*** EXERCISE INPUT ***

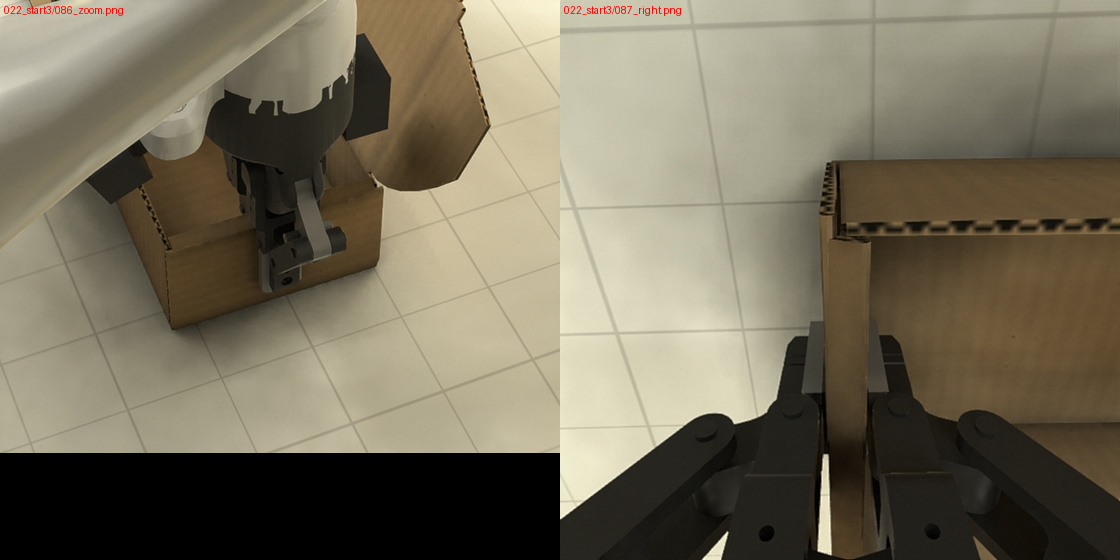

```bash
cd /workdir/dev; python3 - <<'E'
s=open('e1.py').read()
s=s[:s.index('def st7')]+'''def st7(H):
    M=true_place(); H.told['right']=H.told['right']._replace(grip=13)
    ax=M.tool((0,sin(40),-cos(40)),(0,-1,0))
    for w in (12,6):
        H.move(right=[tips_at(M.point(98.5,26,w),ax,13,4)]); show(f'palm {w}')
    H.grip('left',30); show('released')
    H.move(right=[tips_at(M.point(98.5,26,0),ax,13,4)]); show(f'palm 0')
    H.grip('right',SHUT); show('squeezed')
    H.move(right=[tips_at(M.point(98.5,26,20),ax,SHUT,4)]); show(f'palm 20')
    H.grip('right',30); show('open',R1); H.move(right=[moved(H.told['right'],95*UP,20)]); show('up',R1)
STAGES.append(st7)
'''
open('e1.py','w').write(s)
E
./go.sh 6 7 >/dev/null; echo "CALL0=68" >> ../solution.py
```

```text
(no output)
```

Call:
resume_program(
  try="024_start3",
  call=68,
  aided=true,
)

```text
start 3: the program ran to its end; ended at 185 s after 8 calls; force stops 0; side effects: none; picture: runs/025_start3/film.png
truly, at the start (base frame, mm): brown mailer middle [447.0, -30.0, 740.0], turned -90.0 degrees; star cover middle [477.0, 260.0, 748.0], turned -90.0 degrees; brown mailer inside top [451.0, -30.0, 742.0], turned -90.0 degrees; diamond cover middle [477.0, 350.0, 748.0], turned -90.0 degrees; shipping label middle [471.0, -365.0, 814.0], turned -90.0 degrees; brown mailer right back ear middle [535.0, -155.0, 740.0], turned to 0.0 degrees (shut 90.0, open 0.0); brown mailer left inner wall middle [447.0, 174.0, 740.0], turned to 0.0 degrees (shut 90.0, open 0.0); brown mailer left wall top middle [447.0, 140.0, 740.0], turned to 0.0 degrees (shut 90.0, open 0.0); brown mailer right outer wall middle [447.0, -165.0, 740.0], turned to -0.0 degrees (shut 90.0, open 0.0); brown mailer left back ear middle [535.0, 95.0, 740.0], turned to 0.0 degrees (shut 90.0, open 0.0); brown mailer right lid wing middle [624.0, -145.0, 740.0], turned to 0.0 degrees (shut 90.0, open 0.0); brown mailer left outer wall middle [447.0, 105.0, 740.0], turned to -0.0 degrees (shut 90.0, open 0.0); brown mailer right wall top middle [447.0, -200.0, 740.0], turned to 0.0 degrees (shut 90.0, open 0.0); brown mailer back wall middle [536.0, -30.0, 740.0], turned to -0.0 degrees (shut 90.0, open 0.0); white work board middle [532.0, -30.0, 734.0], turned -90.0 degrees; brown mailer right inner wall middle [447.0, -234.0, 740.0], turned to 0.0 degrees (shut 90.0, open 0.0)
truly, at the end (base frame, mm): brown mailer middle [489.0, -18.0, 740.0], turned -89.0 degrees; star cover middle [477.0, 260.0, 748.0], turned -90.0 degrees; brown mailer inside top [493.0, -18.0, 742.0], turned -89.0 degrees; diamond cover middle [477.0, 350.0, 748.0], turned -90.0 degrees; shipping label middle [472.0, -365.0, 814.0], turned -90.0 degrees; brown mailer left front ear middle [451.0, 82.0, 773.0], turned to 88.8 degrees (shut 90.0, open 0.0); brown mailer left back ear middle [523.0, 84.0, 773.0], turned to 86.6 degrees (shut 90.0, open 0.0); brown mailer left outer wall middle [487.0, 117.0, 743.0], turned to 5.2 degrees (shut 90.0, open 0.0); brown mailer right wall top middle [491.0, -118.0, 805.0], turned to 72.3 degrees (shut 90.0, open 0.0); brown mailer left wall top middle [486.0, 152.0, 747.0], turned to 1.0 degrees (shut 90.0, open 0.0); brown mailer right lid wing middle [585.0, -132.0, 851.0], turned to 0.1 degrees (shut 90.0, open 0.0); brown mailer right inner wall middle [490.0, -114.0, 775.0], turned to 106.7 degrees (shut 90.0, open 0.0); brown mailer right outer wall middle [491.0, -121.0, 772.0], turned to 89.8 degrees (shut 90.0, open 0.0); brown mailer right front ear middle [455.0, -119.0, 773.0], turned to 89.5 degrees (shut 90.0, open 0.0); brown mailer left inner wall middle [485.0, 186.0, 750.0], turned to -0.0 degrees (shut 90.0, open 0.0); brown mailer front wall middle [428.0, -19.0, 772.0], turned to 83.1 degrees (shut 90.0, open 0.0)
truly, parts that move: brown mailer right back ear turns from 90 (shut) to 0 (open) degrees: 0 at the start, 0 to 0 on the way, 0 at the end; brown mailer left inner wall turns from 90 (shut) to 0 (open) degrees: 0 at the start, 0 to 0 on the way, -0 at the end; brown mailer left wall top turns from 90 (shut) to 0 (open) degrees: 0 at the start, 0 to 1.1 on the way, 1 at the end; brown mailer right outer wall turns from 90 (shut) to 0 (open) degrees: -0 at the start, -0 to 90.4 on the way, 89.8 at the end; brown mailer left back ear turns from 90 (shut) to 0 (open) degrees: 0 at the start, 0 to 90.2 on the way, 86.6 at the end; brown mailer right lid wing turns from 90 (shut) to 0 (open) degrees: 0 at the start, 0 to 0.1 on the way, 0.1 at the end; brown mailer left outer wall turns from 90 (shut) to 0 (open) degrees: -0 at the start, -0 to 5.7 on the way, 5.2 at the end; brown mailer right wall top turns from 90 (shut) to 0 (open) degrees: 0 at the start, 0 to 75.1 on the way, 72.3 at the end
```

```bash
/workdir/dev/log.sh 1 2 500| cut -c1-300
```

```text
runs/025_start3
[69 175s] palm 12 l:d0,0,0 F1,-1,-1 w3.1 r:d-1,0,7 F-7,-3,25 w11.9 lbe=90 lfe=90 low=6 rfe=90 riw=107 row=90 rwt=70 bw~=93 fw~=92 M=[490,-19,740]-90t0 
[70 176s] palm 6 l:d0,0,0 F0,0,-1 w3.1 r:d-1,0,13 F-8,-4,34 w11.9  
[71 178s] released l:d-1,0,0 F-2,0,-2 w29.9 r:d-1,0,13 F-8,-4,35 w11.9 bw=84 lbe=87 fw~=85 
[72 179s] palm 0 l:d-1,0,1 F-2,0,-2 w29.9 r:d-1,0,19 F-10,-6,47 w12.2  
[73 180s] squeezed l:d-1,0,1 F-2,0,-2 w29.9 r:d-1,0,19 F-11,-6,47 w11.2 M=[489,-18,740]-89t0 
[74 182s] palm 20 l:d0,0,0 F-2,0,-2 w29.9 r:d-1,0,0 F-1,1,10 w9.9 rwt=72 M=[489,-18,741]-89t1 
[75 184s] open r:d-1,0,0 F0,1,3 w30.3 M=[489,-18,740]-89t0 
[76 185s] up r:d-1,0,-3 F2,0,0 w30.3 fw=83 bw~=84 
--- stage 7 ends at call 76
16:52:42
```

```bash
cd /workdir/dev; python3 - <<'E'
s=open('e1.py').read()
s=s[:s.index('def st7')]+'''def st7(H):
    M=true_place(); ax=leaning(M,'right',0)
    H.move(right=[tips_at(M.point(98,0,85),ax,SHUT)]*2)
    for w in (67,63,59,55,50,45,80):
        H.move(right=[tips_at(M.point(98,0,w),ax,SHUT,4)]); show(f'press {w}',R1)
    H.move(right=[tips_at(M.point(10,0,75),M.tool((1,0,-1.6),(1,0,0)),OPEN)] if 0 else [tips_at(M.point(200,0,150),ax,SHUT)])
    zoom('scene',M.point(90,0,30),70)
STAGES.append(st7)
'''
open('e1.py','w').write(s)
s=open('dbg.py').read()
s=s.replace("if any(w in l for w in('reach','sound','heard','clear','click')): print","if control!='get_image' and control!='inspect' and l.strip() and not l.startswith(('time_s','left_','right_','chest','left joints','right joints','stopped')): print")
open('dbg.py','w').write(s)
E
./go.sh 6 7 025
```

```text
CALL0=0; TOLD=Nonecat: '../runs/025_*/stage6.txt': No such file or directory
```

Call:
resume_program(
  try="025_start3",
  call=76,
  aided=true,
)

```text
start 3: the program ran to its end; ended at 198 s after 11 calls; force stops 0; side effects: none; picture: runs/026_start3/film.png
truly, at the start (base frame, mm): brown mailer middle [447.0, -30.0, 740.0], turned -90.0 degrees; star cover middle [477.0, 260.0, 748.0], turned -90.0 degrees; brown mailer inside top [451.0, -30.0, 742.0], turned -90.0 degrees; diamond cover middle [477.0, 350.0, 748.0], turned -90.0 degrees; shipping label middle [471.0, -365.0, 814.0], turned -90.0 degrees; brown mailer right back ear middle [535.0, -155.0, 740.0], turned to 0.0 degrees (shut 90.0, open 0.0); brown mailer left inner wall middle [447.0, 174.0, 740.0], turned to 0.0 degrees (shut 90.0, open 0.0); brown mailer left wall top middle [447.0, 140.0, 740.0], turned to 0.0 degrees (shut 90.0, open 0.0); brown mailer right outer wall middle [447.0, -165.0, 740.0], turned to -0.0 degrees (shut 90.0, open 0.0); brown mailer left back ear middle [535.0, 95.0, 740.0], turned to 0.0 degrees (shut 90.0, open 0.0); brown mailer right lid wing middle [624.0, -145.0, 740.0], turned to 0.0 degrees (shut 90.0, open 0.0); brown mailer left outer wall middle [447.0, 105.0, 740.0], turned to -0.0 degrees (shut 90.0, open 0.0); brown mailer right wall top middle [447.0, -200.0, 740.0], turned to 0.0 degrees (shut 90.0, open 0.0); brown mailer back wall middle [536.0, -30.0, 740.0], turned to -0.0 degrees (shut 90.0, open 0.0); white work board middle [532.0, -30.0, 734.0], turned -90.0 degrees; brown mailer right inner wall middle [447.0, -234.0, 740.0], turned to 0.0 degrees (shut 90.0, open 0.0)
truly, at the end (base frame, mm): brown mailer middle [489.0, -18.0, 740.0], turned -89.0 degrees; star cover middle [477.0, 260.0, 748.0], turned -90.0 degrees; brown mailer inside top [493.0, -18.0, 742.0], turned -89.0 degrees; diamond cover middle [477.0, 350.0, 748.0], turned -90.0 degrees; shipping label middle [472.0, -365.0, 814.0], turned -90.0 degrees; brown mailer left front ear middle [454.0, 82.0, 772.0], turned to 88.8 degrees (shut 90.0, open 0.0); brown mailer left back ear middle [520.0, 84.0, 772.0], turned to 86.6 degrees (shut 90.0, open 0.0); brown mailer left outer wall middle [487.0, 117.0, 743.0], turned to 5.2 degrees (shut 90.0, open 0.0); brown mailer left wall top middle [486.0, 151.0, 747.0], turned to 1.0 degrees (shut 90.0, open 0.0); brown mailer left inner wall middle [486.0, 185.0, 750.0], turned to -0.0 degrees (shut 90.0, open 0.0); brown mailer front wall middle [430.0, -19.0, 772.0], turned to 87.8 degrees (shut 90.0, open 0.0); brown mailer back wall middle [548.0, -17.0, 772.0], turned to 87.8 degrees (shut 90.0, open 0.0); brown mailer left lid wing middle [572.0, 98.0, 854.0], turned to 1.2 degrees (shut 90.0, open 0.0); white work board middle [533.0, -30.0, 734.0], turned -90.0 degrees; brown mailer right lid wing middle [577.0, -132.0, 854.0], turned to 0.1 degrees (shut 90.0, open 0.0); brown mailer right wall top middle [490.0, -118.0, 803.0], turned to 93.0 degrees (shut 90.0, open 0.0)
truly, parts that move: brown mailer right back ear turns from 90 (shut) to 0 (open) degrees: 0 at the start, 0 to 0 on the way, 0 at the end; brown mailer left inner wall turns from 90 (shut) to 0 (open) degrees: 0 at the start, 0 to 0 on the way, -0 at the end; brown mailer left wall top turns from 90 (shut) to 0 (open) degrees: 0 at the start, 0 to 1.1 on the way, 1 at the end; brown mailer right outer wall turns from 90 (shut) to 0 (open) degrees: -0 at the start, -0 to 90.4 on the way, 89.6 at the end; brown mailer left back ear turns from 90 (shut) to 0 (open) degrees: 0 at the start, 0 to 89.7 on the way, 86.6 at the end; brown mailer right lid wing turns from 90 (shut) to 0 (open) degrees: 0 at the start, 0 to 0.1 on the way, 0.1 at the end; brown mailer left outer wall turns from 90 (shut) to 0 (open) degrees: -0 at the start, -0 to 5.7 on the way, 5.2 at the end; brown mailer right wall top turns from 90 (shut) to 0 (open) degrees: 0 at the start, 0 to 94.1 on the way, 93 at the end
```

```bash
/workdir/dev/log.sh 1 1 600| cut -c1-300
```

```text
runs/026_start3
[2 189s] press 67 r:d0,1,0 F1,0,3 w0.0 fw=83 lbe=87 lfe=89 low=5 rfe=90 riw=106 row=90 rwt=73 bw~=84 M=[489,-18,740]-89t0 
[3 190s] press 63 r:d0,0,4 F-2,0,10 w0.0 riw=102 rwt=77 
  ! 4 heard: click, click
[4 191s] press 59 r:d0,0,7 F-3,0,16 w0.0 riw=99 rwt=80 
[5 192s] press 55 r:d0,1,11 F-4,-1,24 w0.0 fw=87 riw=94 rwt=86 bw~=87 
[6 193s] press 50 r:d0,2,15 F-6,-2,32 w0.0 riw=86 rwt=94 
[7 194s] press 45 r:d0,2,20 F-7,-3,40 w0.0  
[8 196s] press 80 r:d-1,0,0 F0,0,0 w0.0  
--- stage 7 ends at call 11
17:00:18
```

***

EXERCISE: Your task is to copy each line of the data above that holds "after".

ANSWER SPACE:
start 3: the program ran to its end; ended at 185 s after 8 calls; force stops 0; side effects: none; picture: runs/025_start3/film.png
start 3: the program ran to its end; ended at 198 s after 11 calls; force stops 0; side effects: none; picture: runs/026_start3/film.png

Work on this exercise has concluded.